If the smallest rectangle containing the two black squares does not change, the answer does not change, so we assume \(h_1 \leq h_2, w_1 \leq w_2\) without loss of generality. If we let \(A, B, C, D\) be the number of edges that can be cut above, below, to the left of, to the right of the rectangle, and let dp[\(A\)][\(B\)][\(C\)][\(D\)] be the expected number of cuts from such a situation, we can compute the answer in \(\mathrm{O}(L^4)\), but it is too slow.

Let us rephrase the problem into the following problem. We have:

• \(A\) red balls with \(1, 2, \cdots, A\) written on them

• \(B\) yellow balls with \(1, 2, \cdots, B\) written on them

• \(C\) green balls with \(1, 2, \cdots, C\) written on them

• \(D\) brown balls with \(1, 2, \cdots, D\) written on them

• \(E = (h_2 - h_1) + (w_2 - w_1)\) red balls with \(1, 2, \cdots, E\) written on them

We will randomly rearrange these balls in a row. What is the expected value of the index (position) of the first black ball?

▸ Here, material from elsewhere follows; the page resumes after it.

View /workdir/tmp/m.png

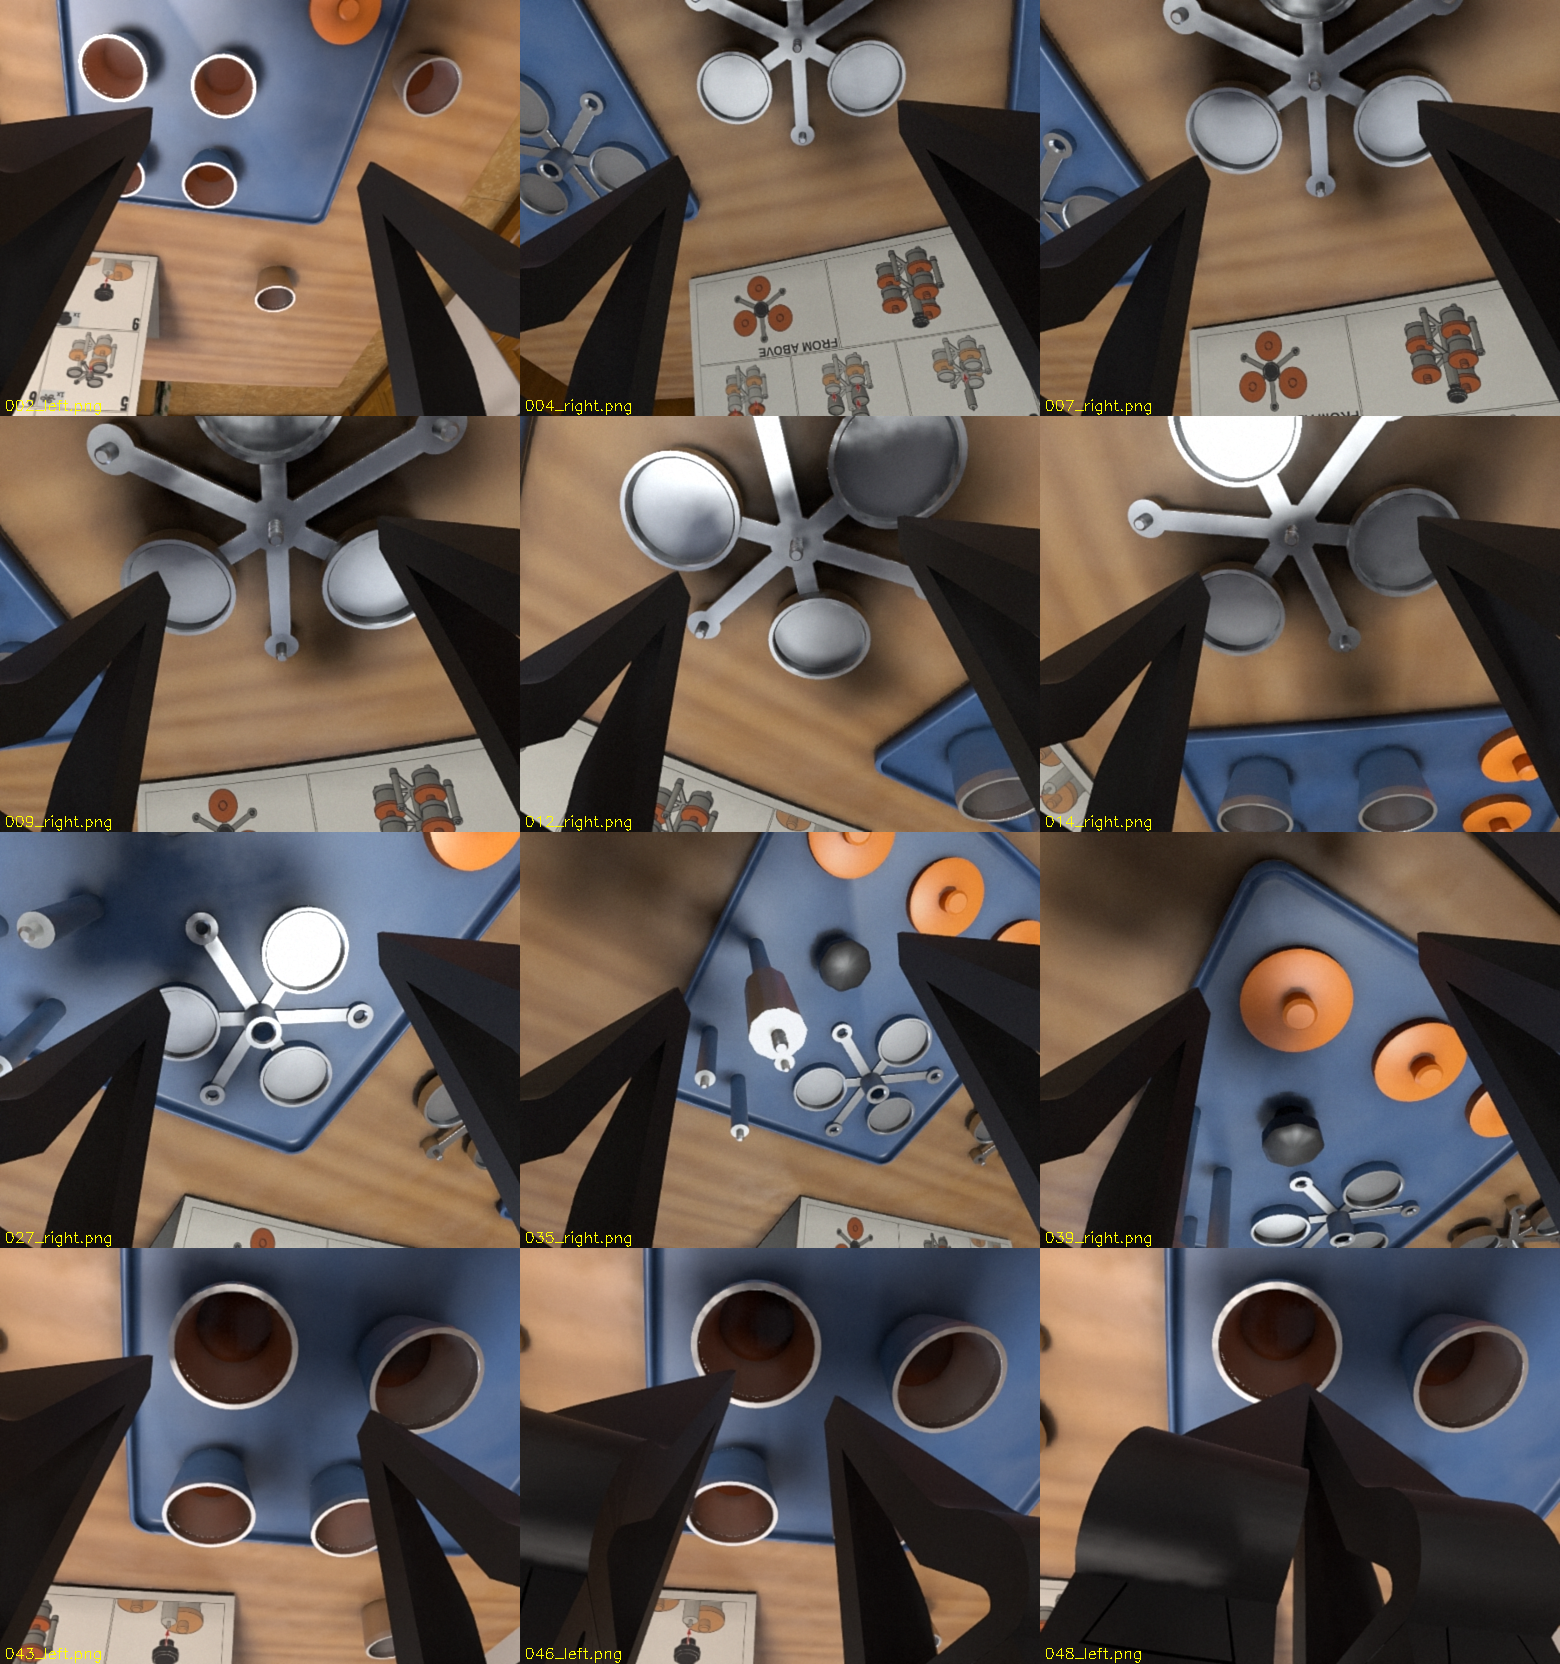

Actually, the answer to this does not equal the answer to the original problem, since the piece without the black squares will be thrown away. To handle it, after the rearranging, we will ignore a ball if another ball in the same color with a smaller number occurs earlier in the sequence.

Intuitively, we can choose balls in the sequence from front to back and throw away balls that should be ignored without changing the probabilities for relevant balls.

In the end, from the linearity of expectation, we can find the expected value in question by summing up the probability that each pair of (color, value) occurs earlier than black balls to avoid being ignored.

For example, the probability for the pair (red, \(i\)) is the probability that it appears the earliest among (red, \(1\)), (red, \(2\)), \(\ldots\), (red, \(i\)) and blacks, so it is \(\frac{1}{i+E}\).

Therefore, after precomputing the modulo inverse of each \(i\) and accumulated sums in \(\mathrm{O}(L)\) time, we can find the answer in \(\mathrm{O}(1)\) time.